George Floyd and other colored and indigenous people before him have died under the knee of some white policeman. People's welled-up anger burst in protest and the police force came down on them with fresh violence. The protest movement grew stronger and spread across cities in the world. Meagan Day wrote in the Jacobin (Police Brutality Against Protesters Only Stoked the Anti-Police Brutality Movement, 06.09.2020), "The police are violent. People protest police violence. The police brutally crack down on the protestors, generating more antipathy for police and therefore more protestors against police violence. It's a tale as old as time ...." She said, "They are partly responsible for giving the movement the mass character it now has."
This is the case in each and every country wherever the movement has gone to. People have suffered at the hands of the police and lost their lives in many cases, so they have come out in protest to voice their frustration and anger and to call for change. Many in the world now don't see the police force as making any contribution to society for peace and prosperity, but a drain on their terribly needed resources.

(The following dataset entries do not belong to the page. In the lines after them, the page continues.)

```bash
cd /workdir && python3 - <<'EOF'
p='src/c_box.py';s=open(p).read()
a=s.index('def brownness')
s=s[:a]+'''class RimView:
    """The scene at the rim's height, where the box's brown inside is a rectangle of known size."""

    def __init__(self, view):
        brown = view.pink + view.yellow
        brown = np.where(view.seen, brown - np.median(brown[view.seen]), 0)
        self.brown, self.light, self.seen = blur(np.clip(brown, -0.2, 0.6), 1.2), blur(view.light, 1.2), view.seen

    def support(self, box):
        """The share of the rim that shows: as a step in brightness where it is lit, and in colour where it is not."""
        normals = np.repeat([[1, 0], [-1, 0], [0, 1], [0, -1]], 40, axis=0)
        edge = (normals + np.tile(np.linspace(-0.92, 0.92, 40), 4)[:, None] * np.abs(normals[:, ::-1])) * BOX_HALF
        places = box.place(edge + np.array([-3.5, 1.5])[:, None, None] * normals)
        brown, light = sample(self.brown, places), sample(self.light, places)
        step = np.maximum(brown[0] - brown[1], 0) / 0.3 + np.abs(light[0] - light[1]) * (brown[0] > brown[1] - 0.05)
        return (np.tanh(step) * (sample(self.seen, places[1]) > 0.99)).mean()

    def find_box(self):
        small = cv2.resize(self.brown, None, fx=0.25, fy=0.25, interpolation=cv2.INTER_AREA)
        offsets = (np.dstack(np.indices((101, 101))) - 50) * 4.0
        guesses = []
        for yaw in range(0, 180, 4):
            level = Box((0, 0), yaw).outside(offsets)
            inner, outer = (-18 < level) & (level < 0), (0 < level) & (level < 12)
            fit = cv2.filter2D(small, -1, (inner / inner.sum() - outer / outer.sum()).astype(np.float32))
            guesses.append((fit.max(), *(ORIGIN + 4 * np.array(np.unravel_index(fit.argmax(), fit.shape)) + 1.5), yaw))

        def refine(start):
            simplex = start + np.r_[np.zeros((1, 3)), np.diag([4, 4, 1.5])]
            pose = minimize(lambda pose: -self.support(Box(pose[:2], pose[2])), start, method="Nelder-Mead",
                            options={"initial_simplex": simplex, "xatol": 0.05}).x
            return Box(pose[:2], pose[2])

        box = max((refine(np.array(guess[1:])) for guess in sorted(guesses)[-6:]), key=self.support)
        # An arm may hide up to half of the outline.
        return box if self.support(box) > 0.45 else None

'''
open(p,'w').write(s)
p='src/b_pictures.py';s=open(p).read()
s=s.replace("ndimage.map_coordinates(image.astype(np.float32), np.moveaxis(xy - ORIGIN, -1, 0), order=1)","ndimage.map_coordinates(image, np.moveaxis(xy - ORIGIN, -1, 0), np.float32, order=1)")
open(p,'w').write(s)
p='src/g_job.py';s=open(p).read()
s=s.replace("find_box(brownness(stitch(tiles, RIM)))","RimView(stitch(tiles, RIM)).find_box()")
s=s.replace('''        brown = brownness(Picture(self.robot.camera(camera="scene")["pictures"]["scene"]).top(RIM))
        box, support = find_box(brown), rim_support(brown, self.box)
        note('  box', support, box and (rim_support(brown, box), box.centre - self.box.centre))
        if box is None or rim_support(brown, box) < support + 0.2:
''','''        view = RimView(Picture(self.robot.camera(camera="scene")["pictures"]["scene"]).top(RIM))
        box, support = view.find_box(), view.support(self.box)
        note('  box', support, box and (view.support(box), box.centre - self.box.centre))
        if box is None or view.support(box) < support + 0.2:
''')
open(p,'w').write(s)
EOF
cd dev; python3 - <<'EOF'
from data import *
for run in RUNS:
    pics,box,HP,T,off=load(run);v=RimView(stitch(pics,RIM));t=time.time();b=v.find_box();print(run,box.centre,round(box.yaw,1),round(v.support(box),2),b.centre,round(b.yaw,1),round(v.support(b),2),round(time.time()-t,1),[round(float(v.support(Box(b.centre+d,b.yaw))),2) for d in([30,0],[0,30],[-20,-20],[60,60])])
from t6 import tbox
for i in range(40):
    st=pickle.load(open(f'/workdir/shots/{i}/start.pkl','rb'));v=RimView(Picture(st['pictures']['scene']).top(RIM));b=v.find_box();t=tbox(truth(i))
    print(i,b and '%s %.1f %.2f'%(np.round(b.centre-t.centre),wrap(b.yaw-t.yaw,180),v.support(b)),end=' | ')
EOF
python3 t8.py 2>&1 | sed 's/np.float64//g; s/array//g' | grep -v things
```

Mariame Kaba, founder and director of Project Nia to end the incarceration of children and young adults, wrote in The New York Times ( Yes, We Mean Literally Abolish the Police, June 12, 2020), 'The first thing to point out is that police officers don't do what you think they do. They spend most of their time responding to noise complaints, issuing parking and traffic citations, and dealing with other noncriminal issues. We've been taught to think they "catch the bad guys; they chase the bank robbers; they find the serial killers," said Alex Vitale, the coordinator of the Policing and Social Justice Project at Brooklyn College, in an interview with Jacobin. But this is "a big myth," he said. "The vast majority of police officers make one felony arrest a year. If they make two, they're cop of the month."'
Her vision of a state without police and prisons is like this, "People like me who want to abolish prisons and police, however, have a vision of a different society, built on cooperation instead of individualism, on mutual aid instead of self-preservation. What would the country look like if it had billions of extra dollars to spend on housing, food and education for all?"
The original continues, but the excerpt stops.